We go into the Hanuman temple next door. That explains the presence of the cheeky monkeys, then. This temple is bigger and more packed; I think Rohit’s god is more obscure. The temple is beautifully painted throughout, and contains silver statues. Rohit touches his head to the marble counter in front of a statue of Shiva, and rings the bell as he leaves. Round the corner is whgat looks like a paddling pool with several god statues in water. Rohit fills a pot and pours the water over the statues. Some people merely touch them. It doesn’t seem to matter what you do, or how much or little time you spend there.
None of it feels in the slightest bit sacred, but I like it all the same. It seems an egalitarian religion. You don’t have to commit yourself to an hour-long ceremony, repeating phrases, standing and sitting at the prescribed times. You don’t have to go every day or week, though you can if you want to. You can touch every step on the way in, or none. You can go if there’s something bothering you, and assuage your fears with an offering to an appropriate god. Or you can dress in saffron and live in a cave practising yoga for the rest of your life. It can be as simple as a superstition, or a complete way of life. I leave no closer to god, but with a respect for this open, egalitarian religion.
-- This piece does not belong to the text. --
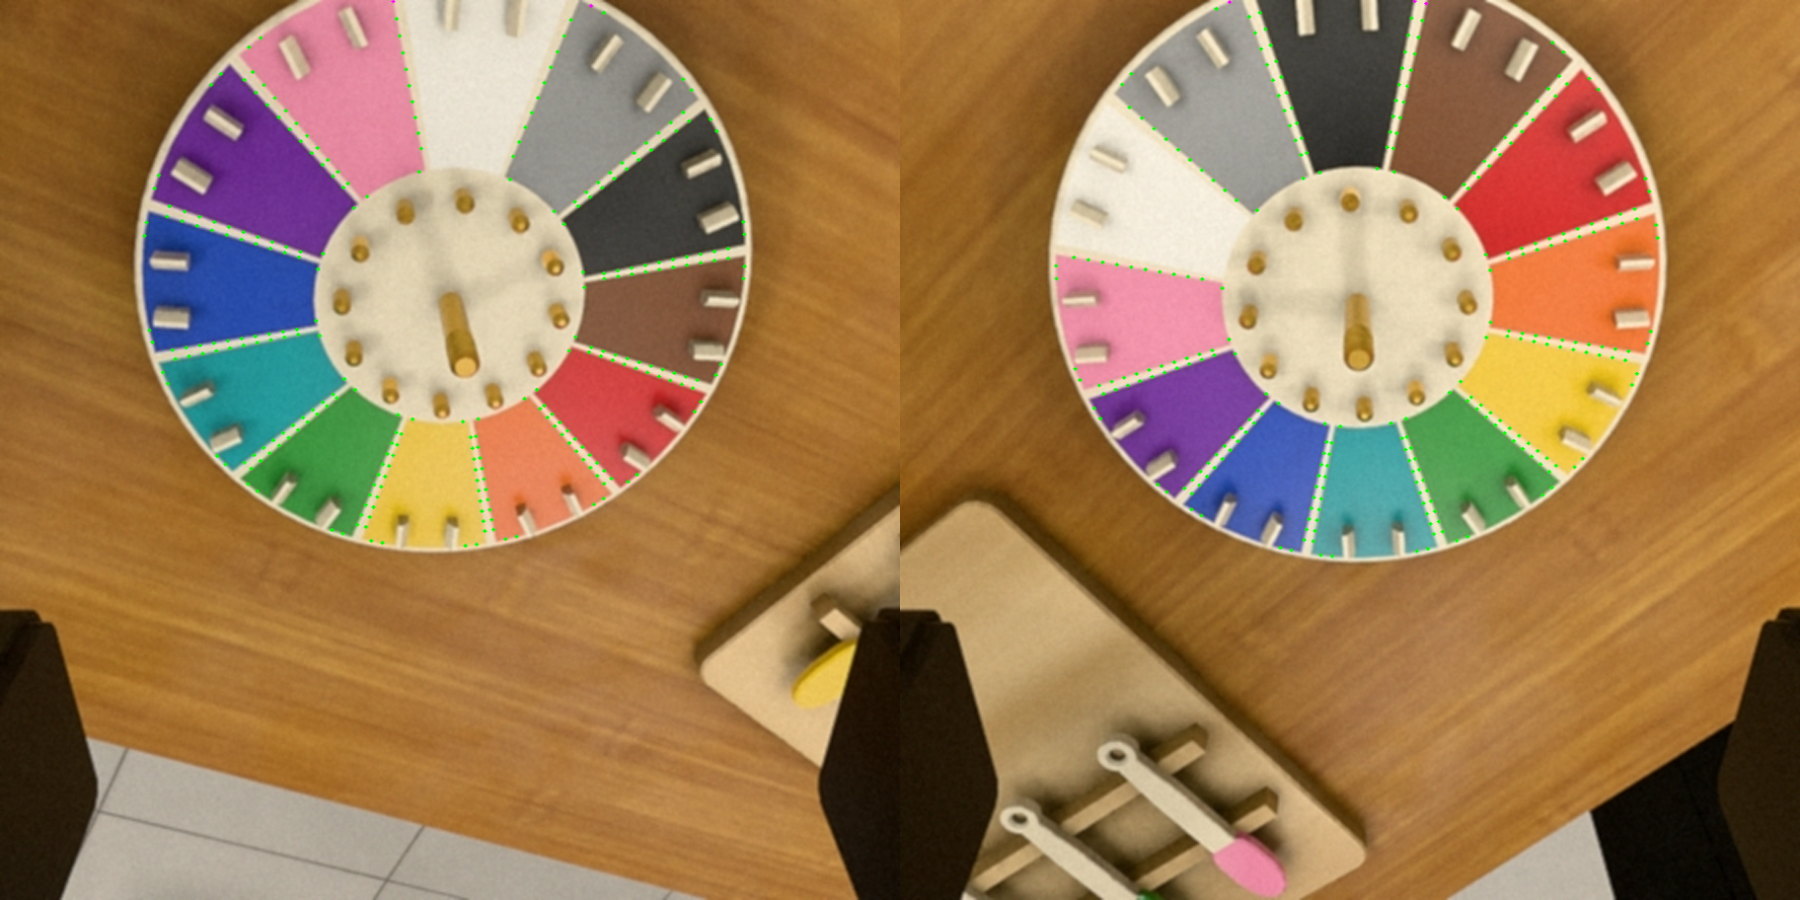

Later, Rohit tells us that many Hindu temples refuse entry to non-Hindus, and some to the Dalits.
------------------------------------------------------------------------------------------
Notes: the Hanuman temple has since been completed!
The tree at the Shani temple has now been felled
You can get water for Rs10 per bottle. Rs20 is either driver's commission or someone's clocked you're a tourist
Edited by karuna, 28 July 2007 - 03:05 AM.